We emptied out of the car.  Phil had parked along the side of the Wenro County Credit Union, and we took turns pulling cash from the ATM at the front of the building.

I pulled my balance, then slipped my card back into the machine and withdrew the maximum on a whim, mostly because I had never held that much cash in my hand at once.  I folded the wad of twenties in half and stuffed them into my pocket.  Then I crossed the street behind Phil and Ben to a brick building with a narrow recessed doorway beside a broad plate-glass window.  A hand-painted sign above the doorway read TETRAPLEX.

A banner hung across the front window announcing the store's GRAND OPENING.  A flyer in the window of the door announced a POETRY READING at 8:00pm.

 

We stepped into a warm buffer of air that smelled of paper and coffee grounds.  It was a heartening smell.

I paused, breathed, scanned the interior of the building.  The place was narrow, and deceptively deep. A counter and a register stood against the left wall inside the door.  Another counter mirrored it against the opposite wall, scattered with the paraphernalia of a coffeehouse.

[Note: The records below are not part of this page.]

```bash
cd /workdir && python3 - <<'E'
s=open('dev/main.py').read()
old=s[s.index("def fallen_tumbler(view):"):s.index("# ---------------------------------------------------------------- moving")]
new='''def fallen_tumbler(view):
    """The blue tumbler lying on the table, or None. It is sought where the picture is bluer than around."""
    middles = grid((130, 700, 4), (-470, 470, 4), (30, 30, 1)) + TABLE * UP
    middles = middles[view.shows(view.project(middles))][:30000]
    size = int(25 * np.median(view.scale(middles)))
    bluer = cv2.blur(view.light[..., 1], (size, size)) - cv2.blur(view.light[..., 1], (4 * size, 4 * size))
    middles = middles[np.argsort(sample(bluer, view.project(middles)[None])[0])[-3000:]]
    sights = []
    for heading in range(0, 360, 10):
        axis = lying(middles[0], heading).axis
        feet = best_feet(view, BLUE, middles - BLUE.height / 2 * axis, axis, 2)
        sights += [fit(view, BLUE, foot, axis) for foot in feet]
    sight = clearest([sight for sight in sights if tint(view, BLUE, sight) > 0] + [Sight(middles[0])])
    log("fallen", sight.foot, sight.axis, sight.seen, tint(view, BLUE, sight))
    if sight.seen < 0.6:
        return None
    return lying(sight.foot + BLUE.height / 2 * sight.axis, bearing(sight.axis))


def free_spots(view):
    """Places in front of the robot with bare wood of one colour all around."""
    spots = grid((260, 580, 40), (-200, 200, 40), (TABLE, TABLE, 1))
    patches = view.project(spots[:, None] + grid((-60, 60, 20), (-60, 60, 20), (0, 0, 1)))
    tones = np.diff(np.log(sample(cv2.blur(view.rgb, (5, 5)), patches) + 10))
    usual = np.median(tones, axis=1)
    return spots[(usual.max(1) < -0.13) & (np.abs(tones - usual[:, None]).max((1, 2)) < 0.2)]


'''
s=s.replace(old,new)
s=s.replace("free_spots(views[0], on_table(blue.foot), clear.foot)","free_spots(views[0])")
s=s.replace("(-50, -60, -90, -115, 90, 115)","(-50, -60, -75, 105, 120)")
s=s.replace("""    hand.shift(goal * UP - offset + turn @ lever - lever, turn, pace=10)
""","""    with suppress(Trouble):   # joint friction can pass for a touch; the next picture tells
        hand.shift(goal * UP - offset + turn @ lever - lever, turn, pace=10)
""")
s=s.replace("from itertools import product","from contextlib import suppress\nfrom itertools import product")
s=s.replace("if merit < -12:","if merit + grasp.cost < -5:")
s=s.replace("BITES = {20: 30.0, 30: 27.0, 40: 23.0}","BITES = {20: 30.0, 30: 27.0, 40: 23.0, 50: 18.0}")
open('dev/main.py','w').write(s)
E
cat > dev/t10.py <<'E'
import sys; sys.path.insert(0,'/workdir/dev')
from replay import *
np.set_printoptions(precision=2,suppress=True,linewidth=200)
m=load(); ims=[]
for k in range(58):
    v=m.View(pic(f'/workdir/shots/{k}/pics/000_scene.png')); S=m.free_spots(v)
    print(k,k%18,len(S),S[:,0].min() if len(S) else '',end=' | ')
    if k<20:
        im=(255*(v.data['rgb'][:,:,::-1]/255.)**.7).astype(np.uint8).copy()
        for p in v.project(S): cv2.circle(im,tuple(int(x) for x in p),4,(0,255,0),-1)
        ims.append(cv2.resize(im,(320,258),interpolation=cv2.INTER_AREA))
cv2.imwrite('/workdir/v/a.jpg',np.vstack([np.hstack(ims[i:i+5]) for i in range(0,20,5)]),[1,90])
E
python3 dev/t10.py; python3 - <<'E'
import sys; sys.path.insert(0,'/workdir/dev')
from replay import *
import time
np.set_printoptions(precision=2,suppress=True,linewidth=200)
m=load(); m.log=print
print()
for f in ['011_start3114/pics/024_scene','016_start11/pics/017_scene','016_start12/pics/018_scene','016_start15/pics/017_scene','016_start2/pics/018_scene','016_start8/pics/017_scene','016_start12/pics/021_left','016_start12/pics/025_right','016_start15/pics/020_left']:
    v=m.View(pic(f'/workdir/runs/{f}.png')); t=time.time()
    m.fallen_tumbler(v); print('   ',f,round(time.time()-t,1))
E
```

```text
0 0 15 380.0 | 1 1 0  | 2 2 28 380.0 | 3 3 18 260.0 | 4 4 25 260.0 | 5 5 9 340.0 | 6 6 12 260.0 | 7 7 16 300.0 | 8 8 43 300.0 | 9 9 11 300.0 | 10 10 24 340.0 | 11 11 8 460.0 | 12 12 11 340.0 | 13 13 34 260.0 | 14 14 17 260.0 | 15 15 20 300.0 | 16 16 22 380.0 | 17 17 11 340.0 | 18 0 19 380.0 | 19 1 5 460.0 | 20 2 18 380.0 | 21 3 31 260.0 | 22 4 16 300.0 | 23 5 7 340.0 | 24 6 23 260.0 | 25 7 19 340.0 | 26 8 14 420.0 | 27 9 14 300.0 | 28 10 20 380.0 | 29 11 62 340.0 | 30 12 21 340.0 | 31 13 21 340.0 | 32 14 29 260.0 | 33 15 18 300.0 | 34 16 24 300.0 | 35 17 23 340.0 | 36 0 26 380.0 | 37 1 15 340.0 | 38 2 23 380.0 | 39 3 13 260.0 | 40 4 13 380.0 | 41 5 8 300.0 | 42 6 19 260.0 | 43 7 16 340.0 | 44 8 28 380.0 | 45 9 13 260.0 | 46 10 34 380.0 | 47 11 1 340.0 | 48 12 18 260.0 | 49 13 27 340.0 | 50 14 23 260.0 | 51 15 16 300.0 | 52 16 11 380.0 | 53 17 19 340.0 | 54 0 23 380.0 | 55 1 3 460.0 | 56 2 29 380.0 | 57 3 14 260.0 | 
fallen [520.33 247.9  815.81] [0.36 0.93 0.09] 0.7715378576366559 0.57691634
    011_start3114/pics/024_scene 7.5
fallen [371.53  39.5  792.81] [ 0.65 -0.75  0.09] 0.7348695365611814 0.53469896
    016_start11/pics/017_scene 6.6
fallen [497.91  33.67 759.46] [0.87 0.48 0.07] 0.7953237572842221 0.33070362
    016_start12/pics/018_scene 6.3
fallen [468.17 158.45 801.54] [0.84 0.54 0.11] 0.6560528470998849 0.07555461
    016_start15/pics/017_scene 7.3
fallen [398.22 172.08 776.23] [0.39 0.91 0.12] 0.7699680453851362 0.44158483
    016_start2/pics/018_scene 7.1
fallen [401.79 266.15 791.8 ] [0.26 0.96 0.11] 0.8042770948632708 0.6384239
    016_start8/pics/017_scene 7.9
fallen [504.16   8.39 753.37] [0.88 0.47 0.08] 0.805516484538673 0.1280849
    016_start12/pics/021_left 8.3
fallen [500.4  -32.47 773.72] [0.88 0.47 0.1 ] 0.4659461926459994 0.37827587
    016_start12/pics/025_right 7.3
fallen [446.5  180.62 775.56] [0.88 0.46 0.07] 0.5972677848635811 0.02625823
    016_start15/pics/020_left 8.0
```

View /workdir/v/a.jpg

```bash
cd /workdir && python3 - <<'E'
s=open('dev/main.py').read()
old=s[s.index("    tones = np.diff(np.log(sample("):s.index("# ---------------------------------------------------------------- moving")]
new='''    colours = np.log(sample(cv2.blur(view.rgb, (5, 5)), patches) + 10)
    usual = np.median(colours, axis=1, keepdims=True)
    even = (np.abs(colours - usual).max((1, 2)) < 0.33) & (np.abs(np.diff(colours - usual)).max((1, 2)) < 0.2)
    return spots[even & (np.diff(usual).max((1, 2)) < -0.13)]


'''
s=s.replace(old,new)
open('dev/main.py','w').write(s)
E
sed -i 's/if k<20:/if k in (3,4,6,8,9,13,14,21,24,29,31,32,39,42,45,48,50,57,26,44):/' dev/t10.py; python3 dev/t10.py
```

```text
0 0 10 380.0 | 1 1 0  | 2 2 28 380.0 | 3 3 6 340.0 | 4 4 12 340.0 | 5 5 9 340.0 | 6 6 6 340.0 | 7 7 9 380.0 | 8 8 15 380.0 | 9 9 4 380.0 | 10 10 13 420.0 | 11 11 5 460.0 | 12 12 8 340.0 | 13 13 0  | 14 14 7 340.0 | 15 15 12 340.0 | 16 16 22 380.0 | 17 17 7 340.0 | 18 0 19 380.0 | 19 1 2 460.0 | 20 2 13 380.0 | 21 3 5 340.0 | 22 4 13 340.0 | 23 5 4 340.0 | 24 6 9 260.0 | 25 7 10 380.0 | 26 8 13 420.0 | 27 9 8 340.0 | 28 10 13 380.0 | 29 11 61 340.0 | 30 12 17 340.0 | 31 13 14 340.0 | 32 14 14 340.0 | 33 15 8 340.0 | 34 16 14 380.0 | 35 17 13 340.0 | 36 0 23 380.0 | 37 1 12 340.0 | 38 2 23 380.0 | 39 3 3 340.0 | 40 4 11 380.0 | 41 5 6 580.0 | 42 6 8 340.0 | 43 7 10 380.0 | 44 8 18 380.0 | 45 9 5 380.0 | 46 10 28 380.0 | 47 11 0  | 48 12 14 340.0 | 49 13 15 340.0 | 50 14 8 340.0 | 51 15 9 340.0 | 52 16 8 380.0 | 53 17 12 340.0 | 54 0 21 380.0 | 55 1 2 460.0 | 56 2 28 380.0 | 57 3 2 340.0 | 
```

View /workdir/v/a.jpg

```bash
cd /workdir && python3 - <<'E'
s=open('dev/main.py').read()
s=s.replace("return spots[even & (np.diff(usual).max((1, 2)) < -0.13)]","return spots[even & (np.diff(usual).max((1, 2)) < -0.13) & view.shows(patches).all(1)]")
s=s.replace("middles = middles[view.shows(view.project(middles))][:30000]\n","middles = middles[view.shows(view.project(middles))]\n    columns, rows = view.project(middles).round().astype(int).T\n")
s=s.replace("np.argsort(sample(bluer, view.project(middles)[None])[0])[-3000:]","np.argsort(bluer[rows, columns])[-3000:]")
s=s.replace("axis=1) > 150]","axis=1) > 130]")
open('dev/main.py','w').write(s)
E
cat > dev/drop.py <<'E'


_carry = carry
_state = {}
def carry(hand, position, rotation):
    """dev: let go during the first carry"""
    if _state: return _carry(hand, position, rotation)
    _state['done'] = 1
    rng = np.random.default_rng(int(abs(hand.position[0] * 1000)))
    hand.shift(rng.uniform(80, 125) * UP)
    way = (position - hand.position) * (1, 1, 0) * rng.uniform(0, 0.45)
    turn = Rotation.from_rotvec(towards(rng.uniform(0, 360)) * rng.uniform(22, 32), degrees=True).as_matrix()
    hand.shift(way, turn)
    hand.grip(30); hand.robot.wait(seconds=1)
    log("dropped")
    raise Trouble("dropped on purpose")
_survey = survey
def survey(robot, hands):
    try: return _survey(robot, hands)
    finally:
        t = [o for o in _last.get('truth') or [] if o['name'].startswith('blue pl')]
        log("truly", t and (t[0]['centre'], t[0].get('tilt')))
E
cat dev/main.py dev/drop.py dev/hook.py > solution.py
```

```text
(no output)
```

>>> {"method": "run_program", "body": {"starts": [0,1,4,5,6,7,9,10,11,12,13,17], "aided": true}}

A sign on the counter read Free Coffee Tonight (Only!), and a blank blackboard hung above the station.  A dozen paces from the door, three shelves stretched away from the street to create four aisles down the length of the building.  A narrow lectern stood in front of the shelf to the far right, facing a section of seating at the front of the store.

More than a dozen teenagers milled among the tables in front of the coffee counter, and one of them yelled at us: "Phil!"  Helen sat at a table with Bellona Meyers and a kid I didn't know him.  Gale was there, and Dawn and Rose, and Caroline Davis and Lucas Archer.  Charlie Carmichael and Donovan Blake sat at a table with a couple of girls I didn't know: one with black hair in a bob to her chin, the other with sandy blonde hair in a bun that revealed an arc of nine stars tattooed up the left side of her neck.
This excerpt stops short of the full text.